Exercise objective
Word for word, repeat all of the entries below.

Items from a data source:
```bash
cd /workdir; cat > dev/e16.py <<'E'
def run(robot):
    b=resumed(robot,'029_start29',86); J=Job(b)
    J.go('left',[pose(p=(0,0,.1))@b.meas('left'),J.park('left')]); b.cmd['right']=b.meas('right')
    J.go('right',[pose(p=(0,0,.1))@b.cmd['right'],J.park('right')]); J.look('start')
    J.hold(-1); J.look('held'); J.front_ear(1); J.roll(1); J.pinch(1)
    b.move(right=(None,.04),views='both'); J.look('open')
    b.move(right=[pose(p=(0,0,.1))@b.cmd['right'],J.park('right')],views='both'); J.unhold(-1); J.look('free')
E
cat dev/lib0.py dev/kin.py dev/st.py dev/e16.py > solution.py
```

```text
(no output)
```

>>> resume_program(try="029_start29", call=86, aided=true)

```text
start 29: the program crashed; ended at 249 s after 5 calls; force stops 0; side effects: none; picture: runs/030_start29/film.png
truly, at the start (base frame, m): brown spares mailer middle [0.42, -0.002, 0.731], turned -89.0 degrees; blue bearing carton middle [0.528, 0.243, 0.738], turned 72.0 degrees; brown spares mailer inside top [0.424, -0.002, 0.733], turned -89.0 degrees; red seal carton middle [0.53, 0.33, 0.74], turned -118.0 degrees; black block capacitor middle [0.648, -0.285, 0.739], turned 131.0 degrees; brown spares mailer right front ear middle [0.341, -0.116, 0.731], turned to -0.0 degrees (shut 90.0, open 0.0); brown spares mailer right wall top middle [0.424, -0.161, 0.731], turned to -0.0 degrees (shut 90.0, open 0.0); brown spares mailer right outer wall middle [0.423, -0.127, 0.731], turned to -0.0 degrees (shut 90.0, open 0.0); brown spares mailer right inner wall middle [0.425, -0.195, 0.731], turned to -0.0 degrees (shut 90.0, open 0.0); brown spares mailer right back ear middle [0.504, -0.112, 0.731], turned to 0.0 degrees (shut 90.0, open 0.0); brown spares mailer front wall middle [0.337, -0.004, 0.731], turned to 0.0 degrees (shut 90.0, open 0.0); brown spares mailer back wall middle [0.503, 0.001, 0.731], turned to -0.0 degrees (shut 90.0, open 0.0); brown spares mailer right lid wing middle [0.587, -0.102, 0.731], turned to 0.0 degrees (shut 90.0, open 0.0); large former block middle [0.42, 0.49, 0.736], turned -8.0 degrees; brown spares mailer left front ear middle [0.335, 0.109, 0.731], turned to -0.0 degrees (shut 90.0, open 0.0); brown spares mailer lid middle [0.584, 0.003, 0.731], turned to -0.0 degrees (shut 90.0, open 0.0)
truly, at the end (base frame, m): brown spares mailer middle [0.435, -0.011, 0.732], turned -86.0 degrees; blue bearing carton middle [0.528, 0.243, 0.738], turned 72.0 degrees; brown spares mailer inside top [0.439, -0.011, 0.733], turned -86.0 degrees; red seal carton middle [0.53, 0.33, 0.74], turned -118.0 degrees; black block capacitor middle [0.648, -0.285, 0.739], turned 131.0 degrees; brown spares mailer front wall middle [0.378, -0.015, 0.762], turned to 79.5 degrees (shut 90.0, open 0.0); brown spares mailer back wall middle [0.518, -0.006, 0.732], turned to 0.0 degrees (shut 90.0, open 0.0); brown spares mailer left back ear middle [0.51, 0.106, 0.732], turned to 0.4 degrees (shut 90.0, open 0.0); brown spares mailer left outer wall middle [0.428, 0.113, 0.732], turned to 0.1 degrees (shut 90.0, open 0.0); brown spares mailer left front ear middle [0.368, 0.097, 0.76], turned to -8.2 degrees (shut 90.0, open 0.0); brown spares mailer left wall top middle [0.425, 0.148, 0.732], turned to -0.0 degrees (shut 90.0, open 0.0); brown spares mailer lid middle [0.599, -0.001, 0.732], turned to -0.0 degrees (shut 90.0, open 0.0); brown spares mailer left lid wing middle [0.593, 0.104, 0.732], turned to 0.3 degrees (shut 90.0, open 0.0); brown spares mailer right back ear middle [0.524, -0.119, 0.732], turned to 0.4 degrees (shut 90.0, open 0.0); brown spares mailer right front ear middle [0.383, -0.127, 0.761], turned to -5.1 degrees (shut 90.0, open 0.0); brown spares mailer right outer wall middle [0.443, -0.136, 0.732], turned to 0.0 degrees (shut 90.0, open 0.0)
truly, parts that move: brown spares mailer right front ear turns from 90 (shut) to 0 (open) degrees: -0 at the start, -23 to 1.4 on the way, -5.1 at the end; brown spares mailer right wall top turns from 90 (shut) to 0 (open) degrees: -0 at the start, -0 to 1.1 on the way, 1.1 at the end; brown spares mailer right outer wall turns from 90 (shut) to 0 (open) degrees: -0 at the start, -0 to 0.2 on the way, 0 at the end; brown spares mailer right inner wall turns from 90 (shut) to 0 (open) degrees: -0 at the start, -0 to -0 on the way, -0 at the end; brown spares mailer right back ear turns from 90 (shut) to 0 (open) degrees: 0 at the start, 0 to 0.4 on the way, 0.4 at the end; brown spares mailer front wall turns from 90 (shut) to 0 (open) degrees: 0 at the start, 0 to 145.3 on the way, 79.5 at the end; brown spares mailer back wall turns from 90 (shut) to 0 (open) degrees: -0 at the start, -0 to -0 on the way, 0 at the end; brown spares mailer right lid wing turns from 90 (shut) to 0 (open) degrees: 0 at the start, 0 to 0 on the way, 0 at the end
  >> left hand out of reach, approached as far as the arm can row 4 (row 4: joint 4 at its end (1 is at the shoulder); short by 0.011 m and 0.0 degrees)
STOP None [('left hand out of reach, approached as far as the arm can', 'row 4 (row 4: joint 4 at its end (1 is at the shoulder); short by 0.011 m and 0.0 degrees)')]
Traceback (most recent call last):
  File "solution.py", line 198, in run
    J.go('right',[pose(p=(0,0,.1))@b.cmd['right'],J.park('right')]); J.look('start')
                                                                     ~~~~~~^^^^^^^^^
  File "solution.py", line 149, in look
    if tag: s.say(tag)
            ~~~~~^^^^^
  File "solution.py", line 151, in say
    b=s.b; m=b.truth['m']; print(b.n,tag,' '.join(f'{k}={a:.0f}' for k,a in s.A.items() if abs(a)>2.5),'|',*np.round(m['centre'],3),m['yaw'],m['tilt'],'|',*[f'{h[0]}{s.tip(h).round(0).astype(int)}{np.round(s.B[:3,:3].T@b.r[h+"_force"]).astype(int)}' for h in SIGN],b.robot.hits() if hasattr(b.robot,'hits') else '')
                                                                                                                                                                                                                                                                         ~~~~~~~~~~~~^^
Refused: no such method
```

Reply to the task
```bash
cd /workdir; cat > dev/e16.py <<'E'
def run(robot):
    b=resumed(robot,'029_start29',86); J=Job(b)
    J.go('left',[pose(p=(0,0,.1))@b.meas('left'),J.park('left')]); b.cmd['right']=b.meas('right')
    J.go('right',[pose(p=(0,0,.1))@b.cmd['right'],J.park('right')]); J.look('start')
    J.hold(-1); J.look('held'); J.front_ear(1); J.roll(1); J.pinch(1)
    b.move(right=(None,.04),views='both'); J.look('open')
    b.move(right=[pose(p=(0,0,.1))@b.cmd['right'],J.park('right')],views='both'); J.unhold(-1); J.look('free')
E
cat dev/lib0.py dev/kin.py dev/st.py dev/e16.py > solution.py
```

```text
(no output)
```

>>> resume_program(try="029_start29", call=86, aided=true)

```text
start 29: the program crashed; ended at 249 s after 5 calls; force stops 0; side effects: none; picture: runs/030_start29/film.png
truly, at the start (base frame, m): brown spares mailer middle [0.42, -0.002, 0.731], turned -89.0 degrees; blue bearing carton middle [0.528, 0.243, 0.738], turned 72.0 degrees; brown spares mailer inside top [0.424, -0.002, 0.733], turned -89.0 degrees; red seal carton middle [0.53, 0.33, 0.74], turned -118.0 degrees; black block capacitor middle [0.648, -0.285, 0.739], turned 131.0 degrees; brown spares mailer right front ear middle [0.341, -0.116, 0.731], turned to -0.0 degrees (shut 90.0, open 0.0); brown spares mailer right wall top middle [0.424, -0.161, 0.731], turned to -0.0 degrees (shut 90.0, open 0.0); brown spares mailer right outer wall middle [0.423, -0.127, 0.731], turned to -0.0 degrees (shut 90.0, open 0.0); brown spares mailer right inner wall middle [0.425, -0.195, 0.731], turned to -0.0 degrees (shut 90.0, open 0.0); brown spares mailer right back ear middle [0.504, -0.112, 0.731], turned to 0.0 degrees (shut 90.0, open 0.0); brown spares mailer front wall middle [0.337, -0.004, 0.731], turned to 0.0 degrees (shut 90.0, open 0.0); brown spares mailer back wall middle [0.503, 0.001, 0.731], turned to -0.0 degrees (shut 90.0, open 0.0); brown spares mailer right lid wing middle [0.587, -0.102, 0.731], turned to 0.0 degrees (shut 90.0, open 0.0); large former block middle [0.42, 0.49, 0.736], turned -8.0 degrees; brown spares mailer left front ear middle [0.335, 0.109, 0.731], turned to -0.0 degrees (shut 90.0, open 0.0); brown spares mailer lid middle [0.584, 0.003, 0.731], turned to -0.0 degrees (shut 90.0, open 0.0)
truly, at the end (base frame, m): brown spares mailer middle [0.435, -0.011, 0.732], turned -86.0 degrees; blue bearing carton middle [0.528, 0.243, 0.738], turned 72.0 degrees; brown spares mailer inside top [0.439, -0.011, 0.733], turned -86.0 degrees; red seal carton middle [0.53, 0.33, 0.74], turned -118.0 degrees; black block capacitor middle [0.648, -0.285, 0.739], turned 131.0 degrees; brown spares mailer front wall middle [0.378, -0.015, 0.762], turned to 79.5 degrees (shut 90.0, open 0.0); brown spares mailer back wall middle [0.518, -0.006, 0.732], turned to 0.0 degrees (shut 90.0, open 0.0); brown spares mailer left back ear middle [0.51, 0.106, 0.732], turned to 0.4 degrees (shut 90.0, open 0.0); brown spares mailer left outer wall middle [0.428, 0.113, 0.732], turned to 0.1 degrees (shut 90.0, open 0.0); brown spares mailer left front ear middle [0.368, 0.097, 0.76], turned to -8.2 degrees (shut 90.0, open 0.0); brown spares mailer left wall top middle [0.425, 0.148, 0.732], turned to -0.0 degrees (shut 90.0, open 0.0); brown spares mailer lid middle [0.599, -0.001, 0.732], turned to -0.0 degrees (shut 90.0, open 0.0); brown spares mailer left lid wing middle [0.593, 0.104, 0.732], turned to 0.3 degrees (shut 90.0, open 0.0); brown spares mailer right back ear middle [0.524, -0.119, 0.732], turned to 0.4 degrees (shut 90.0, open 0.0); brown spares mailer right front ear middle [0.383, -0.127, 0.761], turned to -5.1 degrees (shut 90.0, open 0.0); brown spares mailer right outer wall middle [0.443, -0.136, 0.732], turned to 0.0 degrees (shut 90.0, open 0.0)
truly, parts that move: brown spares mailer right front ear turns from 90 (shut) to 0 (open) degrees: -0 at the start, -23 to 1.4 on the way, -5.1 at the end; brown spares mailer right wall top turns from 90 (shut) to 0 (open) degrees: -0 at the start, -0 to 1.1 on the way, 1.1 at the end; brown spares mailer right outer wall turns from 90 (shut) to 0 (open) degrees: -0 at the start, -0 to 0.2 on the way, 0 at the end; brown spares mailer right inner wall turns from 90 (shut) to 0 (open) degrees: -0 at the start, -0 to -0 on the way, -0 at the end; brown spares mailer right back ear turns from 90 (shut) to 0 (open) degrees: 0 at the start, 0 to 0.4 on the way, 0.4 at the end; brown spares mailer front wall turns from 90 (shut) to 0 (open) degrees: 0 at the start, 0 to 145.3 on the way, 79.5 at the end; brown spares mailer back wall turns from 90 (shut) to 0 (open) degrees: -0 at the start, -0 to -0 on the way, 0 at the end; brown spares mailer right lid wing turns from 90 (shut) to 0 (open) degrees: 0 at the start, 0 to 0 on the way, 0 at the end
  >> left hand out of reach, approached as far as the arm can row 4 (row 4: joint 4 at its end (1 is at the shoulder); short by 0.011 m and 0.0 degrees)
STOP None [('left hand out of reach, approached as far as the arm can', 'row 4 (row 4: joint 4 at its end (1 is at the shoulder); short by 0.011 m and 0.0 degrees)')]
Traceback (most recent call last):
  File "solution.py", line 198, in run
    J.go('right',[pose(p=(0,0,.1))@b.cmd['right'],J.park('right')]); J.look('start')
                                                                     ~~~~~~^^^^^^^^^
  File "solution.py", line 149, in look
    if tag: s.say(tag)
            ~~~~~^^^^^
  File "solution.py", line 151, in say
    b=s.b; m=b.truth['m']; print(b.n,tag,' '.join(f'{k}={a:.0f}' for k,a in s.A.items() if abs(a)>2.5),'|',*np.round(m['centre'],3),m['yaw'],m['tilt'],'|',*[f'{h[0]}{s.tip(h).round(0).astype(int)}{np.round(s.B[:3,:3].T@b.r[h+"_force"]).astype(int)}' for h in SIGN],b.robot.hits() if hasattr(b.robot,'hits') else '')
                                                                                                                                                                                                                                                                         ~~~~~~~~~~~~^^
Refused: no such method
```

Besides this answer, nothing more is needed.